There has been a lot of conversation lately about the differences between wholesale pricing and agency pricing for ebooks and about what constitutes a “fair” division of revenue between publishers and retailers. Since the economics of bookstores have been generally misunderstood for years, it is not surprising that the understanding of what changes make sense as we switch to digital have also been misunderstood. A better grounding in the print book economic realities might enable a more informed discussion of what makes sense for digital.

Here are a couple of points about book economics that I learned at my Daddy’s knee.

1. The investment in inventory is the single biggest capital requirement for a bookstore.

2. Given that the ability to invest in inventory is limited, the speed at which inventory “turns” (a measurement of how long a retailer has to hold stock before it sells) is a much more powerful determinant of a store’s total gross margin, and therefore its profit, than the margin it earns on each sale (the difference between what it pays for the inventory and what it is sold for).

In simple shorthand, that means that a retail store selling books can improve its profit more easily by more closely matching what it buys to what it sells than it can by squeezing more margin out of its suppliers. It also means that a publisher can do more for a store’s profitability by shipping quickly and allowing smaller orders at workable discounts (which make it easier to match supply to demand) and offering delayed billing than it can by offering extra points of discount (which is what added margin is called in the book business). The additional benefit of employing this understanding is that margin division is a zero-sum game, but increased inventory efficiency is actually synergistic: both the publisher and the retailer benefit from it.

This reality about bookstore economics explains the value to the supply chain of wholesalers like Ingram and Baker & Taylor. By offering the ability to combine orders across publishers and giving rapid, often next-day, delivery, the wholesalers enable stores to gain much more inventory efficiency at a relatively trivial reduction in margin. (Where the publishers’ “deal” is sometimes better than the wholesalers’ in a meaningful way is that publishers will often allow a longer period before demanding payment. Inventory “investment” only really begins when the books the store received are paid for.)

So, in fact, there is very little similarity between the economics of retailing print and retailing ebooks. The tech infrastructure for selling is not a trivial investment, and DRM — including customer service — is a significant expense that ebook retailers deal with that bookstores do not. The print retailer has to build a customer-friendly location and invest in (presumably knowledgeable) clerks. How those costs of doing business compare is a complicated question that changes over time as the tech gets cheaper and the cost of physical locations — driven by ever-higher real estate values in the attractive neighborhoods where bookstores tend to thrive — goes up.

But the things that change aren’t nearly as important as the things that don’t.

The stock turn of an ebook retailer is infinity. There is zero inventory investment.

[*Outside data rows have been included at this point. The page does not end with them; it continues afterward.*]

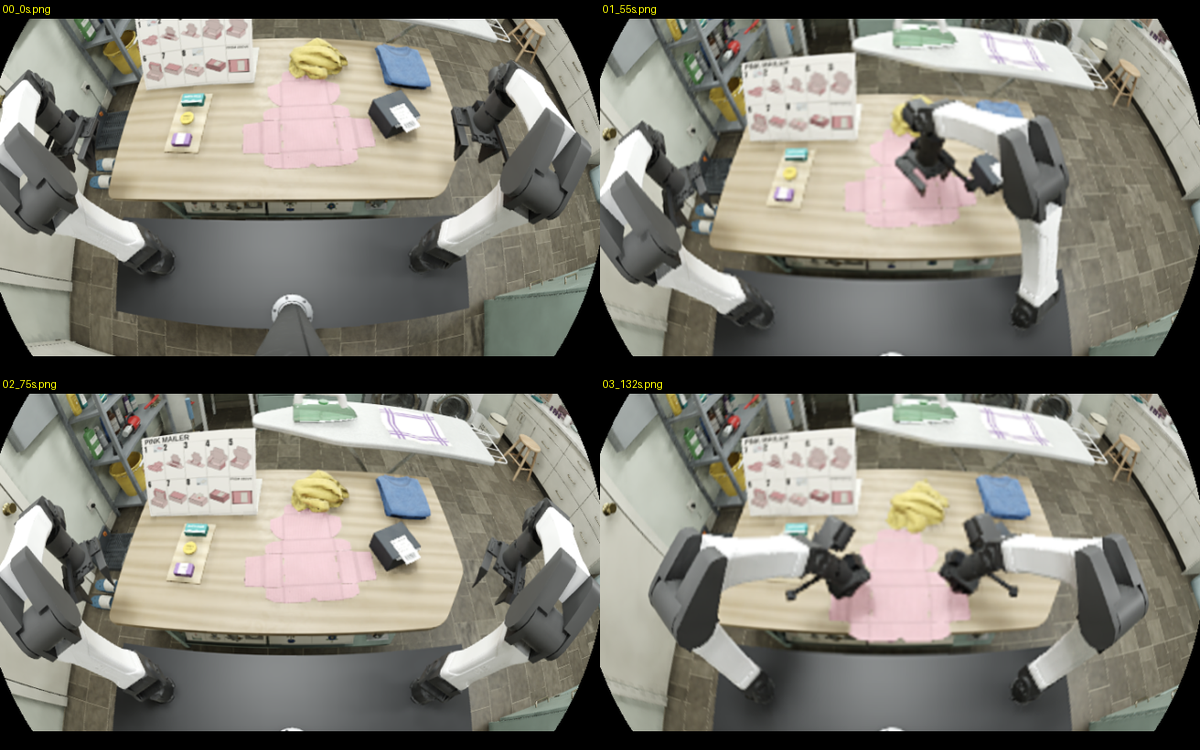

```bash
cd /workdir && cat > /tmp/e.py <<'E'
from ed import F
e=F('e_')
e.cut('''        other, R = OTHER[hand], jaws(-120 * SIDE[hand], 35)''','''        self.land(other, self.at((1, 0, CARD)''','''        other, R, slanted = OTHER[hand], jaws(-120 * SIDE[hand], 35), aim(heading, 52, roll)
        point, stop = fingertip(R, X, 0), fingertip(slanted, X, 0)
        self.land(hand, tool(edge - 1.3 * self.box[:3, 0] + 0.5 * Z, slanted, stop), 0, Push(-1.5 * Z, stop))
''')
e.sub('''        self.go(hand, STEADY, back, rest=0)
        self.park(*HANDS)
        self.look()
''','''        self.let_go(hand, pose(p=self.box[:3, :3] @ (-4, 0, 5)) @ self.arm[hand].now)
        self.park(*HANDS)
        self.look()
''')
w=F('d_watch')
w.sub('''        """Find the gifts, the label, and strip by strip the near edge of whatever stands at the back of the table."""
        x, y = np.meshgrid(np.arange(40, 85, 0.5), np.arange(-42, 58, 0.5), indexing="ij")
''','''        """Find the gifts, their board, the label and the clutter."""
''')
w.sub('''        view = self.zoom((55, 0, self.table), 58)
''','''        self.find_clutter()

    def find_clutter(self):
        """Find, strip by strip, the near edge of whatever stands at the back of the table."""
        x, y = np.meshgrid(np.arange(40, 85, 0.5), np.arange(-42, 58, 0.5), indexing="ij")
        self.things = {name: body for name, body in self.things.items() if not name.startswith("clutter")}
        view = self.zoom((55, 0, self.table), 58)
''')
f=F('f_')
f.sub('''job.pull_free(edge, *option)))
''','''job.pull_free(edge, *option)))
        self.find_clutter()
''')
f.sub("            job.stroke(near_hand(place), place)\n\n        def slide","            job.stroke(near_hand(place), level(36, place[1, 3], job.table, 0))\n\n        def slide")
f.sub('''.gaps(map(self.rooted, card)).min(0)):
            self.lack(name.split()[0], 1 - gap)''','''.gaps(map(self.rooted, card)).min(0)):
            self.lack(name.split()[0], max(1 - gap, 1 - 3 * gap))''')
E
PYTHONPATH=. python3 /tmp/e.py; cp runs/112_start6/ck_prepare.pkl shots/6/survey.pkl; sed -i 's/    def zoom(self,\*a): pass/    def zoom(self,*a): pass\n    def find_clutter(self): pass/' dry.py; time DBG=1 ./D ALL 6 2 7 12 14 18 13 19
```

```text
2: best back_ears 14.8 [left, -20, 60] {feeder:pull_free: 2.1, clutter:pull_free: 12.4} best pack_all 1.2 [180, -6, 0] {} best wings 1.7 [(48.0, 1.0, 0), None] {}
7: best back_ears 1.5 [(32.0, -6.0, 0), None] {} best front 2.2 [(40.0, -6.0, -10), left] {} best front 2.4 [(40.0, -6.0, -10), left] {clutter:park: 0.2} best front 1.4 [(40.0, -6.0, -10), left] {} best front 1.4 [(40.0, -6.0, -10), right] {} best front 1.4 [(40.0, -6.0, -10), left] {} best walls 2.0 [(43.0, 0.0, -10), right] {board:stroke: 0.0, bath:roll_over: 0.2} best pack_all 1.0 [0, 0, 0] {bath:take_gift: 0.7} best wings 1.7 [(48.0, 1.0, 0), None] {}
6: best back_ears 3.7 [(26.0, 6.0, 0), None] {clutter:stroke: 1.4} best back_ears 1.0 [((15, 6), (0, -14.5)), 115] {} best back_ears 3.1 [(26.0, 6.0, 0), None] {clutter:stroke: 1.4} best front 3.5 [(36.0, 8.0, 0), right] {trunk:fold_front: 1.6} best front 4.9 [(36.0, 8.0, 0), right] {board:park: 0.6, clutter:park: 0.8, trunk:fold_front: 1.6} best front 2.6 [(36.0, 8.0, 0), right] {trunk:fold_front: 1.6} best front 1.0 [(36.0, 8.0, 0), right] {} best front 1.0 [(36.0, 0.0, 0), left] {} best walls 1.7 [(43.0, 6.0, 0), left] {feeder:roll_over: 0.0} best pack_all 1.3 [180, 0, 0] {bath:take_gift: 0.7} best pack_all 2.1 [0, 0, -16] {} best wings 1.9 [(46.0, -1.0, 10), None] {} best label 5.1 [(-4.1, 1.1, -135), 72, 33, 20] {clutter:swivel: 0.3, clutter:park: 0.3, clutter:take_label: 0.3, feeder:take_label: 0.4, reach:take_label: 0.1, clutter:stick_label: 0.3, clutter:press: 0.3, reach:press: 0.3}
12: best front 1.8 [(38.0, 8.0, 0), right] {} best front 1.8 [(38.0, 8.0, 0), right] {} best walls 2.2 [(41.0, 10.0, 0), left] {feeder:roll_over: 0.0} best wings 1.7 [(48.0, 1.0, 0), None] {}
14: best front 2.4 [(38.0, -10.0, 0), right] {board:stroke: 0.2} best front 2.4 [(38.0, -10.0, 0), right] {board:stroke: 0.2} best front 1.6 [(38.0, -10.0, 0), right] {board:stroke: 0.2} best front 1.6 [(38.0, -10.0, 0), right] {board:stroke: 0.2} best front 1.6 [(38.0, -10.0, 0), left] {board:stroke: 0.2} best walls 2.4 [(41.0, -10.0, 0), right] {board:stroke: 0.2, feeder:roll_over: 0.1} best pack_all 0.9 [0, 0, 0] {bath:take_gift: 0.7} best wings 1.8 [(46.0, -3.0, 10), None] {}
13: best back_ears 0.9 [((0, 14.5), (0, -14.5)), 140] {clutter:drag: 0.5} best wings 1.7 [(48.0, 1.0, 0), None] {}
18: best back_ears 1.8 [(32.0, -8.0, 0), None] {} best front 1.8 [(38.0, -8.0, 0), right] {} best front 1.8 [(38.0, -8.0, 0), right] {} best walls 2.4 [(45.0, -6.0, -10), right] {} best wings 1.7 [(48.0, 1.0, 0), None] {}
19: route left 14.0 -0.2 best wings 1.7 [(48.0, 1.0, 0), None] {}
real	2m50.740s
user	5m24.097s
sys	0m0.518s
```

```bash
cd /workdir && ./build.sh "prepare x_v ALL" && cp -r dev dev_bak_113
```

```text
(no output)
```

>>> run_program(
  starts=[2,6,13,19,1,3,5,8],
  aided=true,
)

Publishers first had to deal with the question of what the bookstore’s margin should be on ebooks back in the late 1990s when Palm Digital and Microsoft created the first reflowable ebook platforms. Prior to that we had PDFs, which delivered — in the current jargon — “fixed page layout” ebooks which didn’t adjust the number of words per screen to the screen size. At that time, the ebook retailers were inclined to sell at publishers’ “list prices” and publishers tended to price ebooks at about the same level as print.

But nobody paid a lot of attention because the sales and revenue were de minimus. Since Palm had the most hand-held digital assistants (Palm Pilots) in circulation back at the turn of the century and because (as we have clearly learned since) portability is one of the big drivers of ereading, Palm’s ebooks were the best-selling format. But Palm decided not to enable widespread distribution of their ebook format; they sold the ebooks themselves through a controlled vendor (originally called Peanut Press and then Palm Digital).

In fact, the mobi format that Kindle uses today was developed at the time as a bridging format, able to be read on both Microsoft and Palm devices. This was before the creation of the epub format used by everybody except Kindle today. When Amazon bought Mobi, it was apparently to prevent any other retailer from building a real ebook business selling to what was then the “entire” ebook market. B&N’s one-time exit from ebooks was because they could sell only to Microsoft and not to Palm devices, which meant they had the smaller piece of what was a very small market. Amazon apparently figured then that they’d enter the market when they were ready, but they wanted to prevent B&N from building a foothold in it before then.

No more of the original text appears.